An interesting observation is that although endostatin signaling can affect this large number of genes, its effects seem surprisingly limited. The reception of endostatin seems to affect only angiogenesis that arrives from pathogenic sources, such as tumors. Processes associated with angiogenesis, such as wound healing and reproduction, are apparently not affected by endostatin. This is because pathogenic derived angiogenesis usually involves signaling through integrated ones, which are directly affected by endostatin.

References: Browder, T.; Folkman, J.; Pirie-Shepherd, S. (2000). "O sistema hemostático como regulador da angiogênese"
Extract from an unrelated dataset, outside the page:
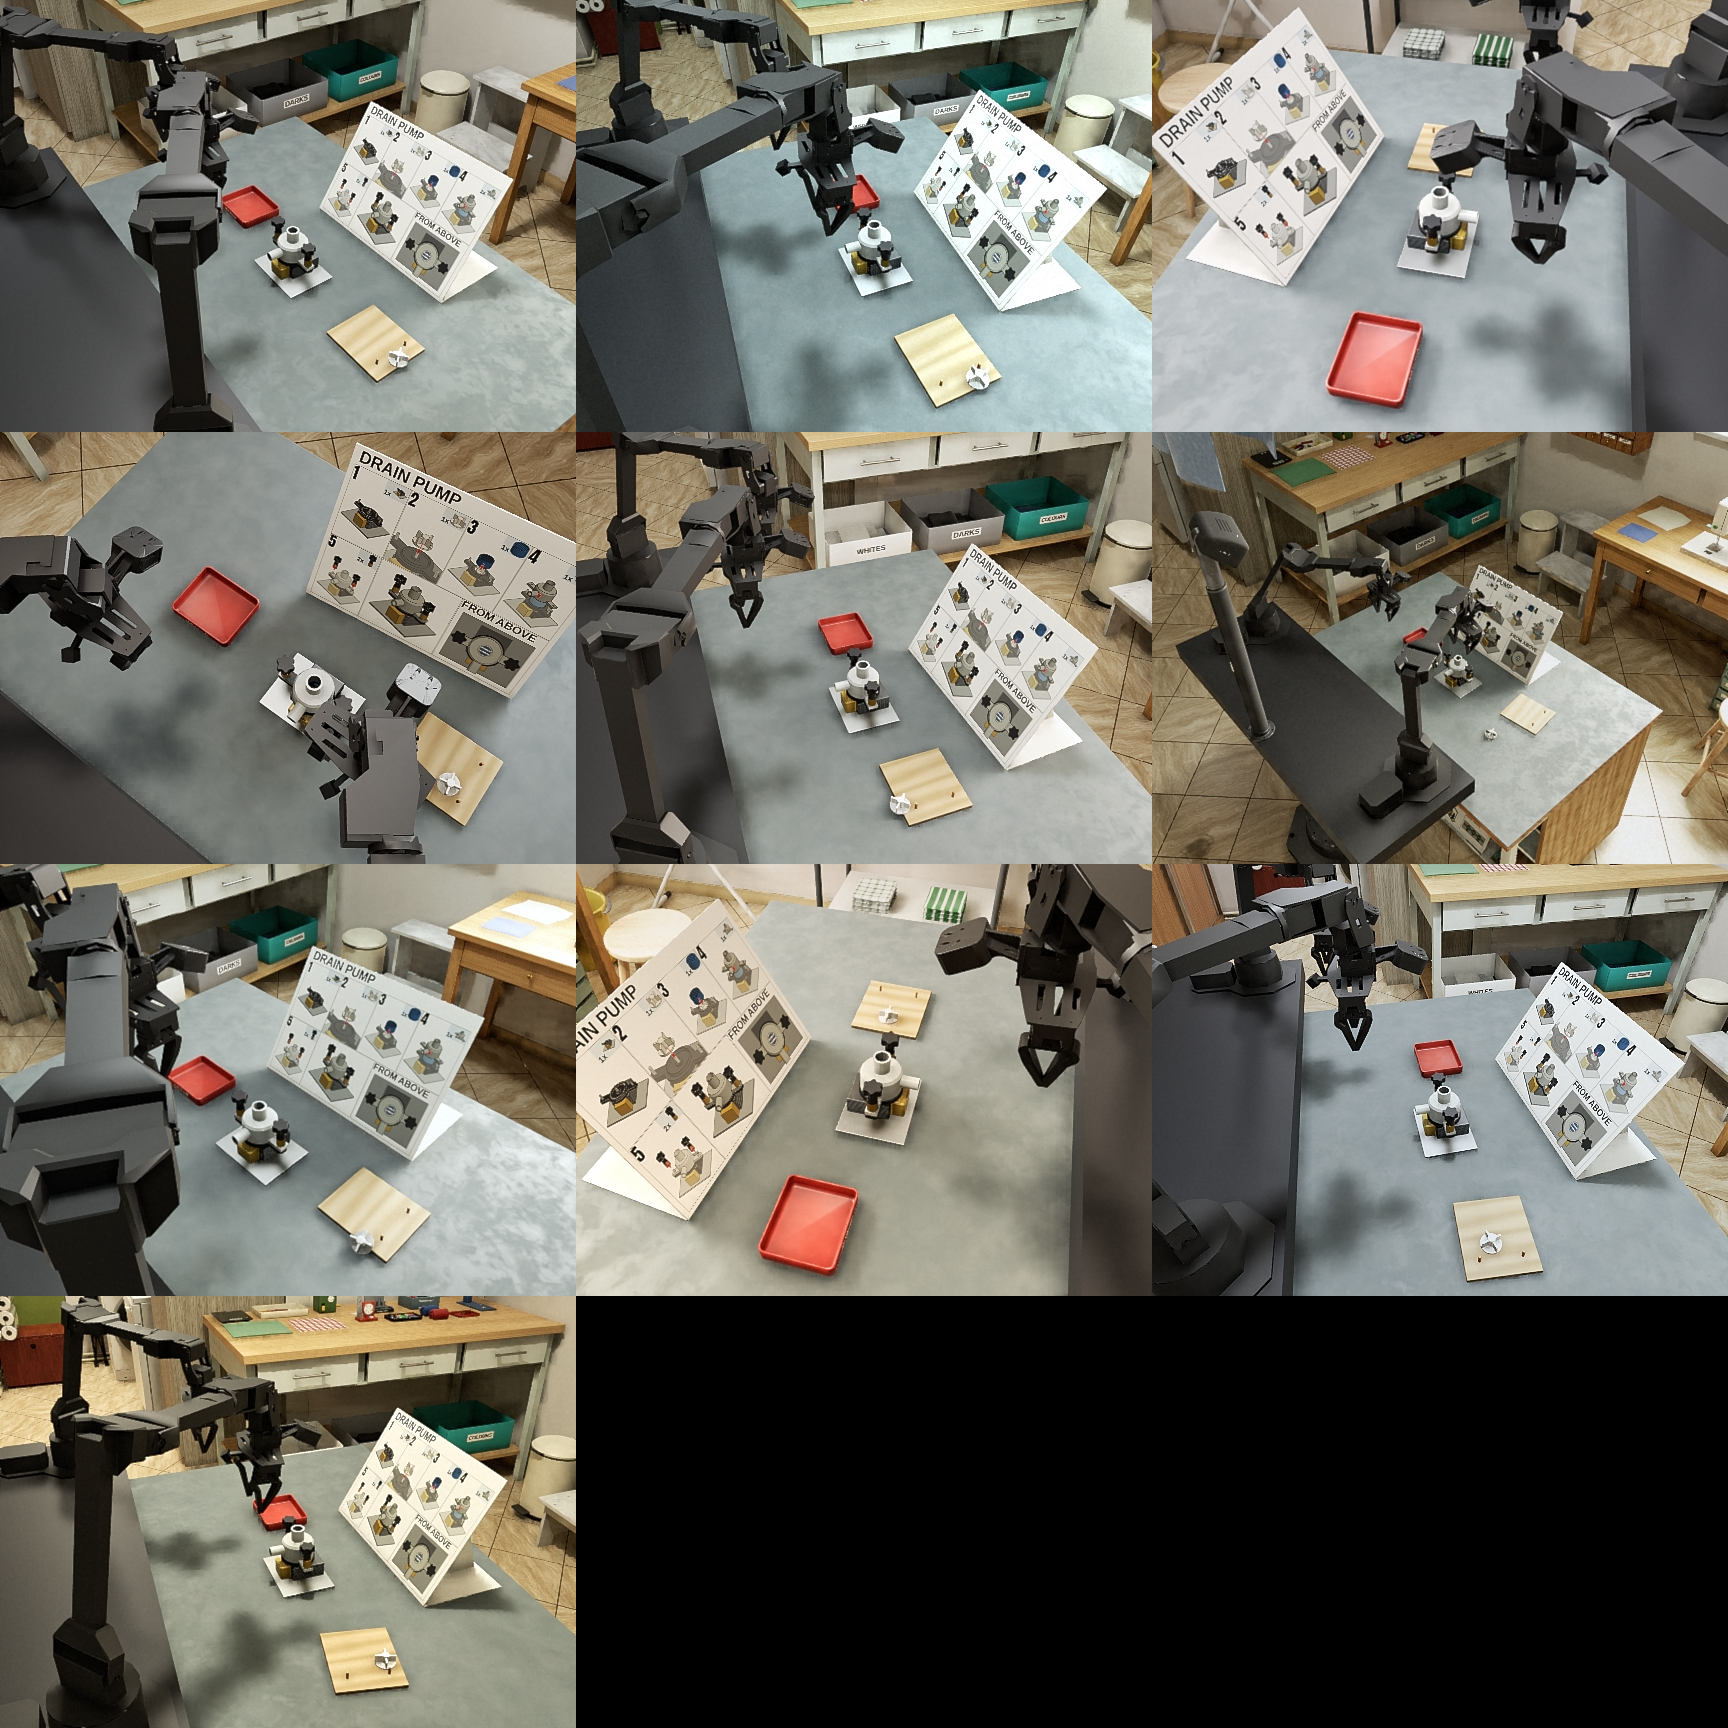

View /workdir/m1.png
Folkman, J. (1997). "Endostatina: um inibidor endógeno de angiogênese e crescimento tumoral"

Marneros, A.G.; Olsen, B.R. (2005). "Papel fisiológico do colágeno XVIII e endostatina". O Jornal FASEB

Nyberg, P.; Xie, L.; Kalluri, R. (2005). "Inibidores endógenos da angiogênese"

OReilly, EsM; Boehm, T.; Shing, Y.; Fukai, N.; Vasios, G.; Lane, W.W.; Flynn, E.; Birkhead, JR; Olsen, B.R.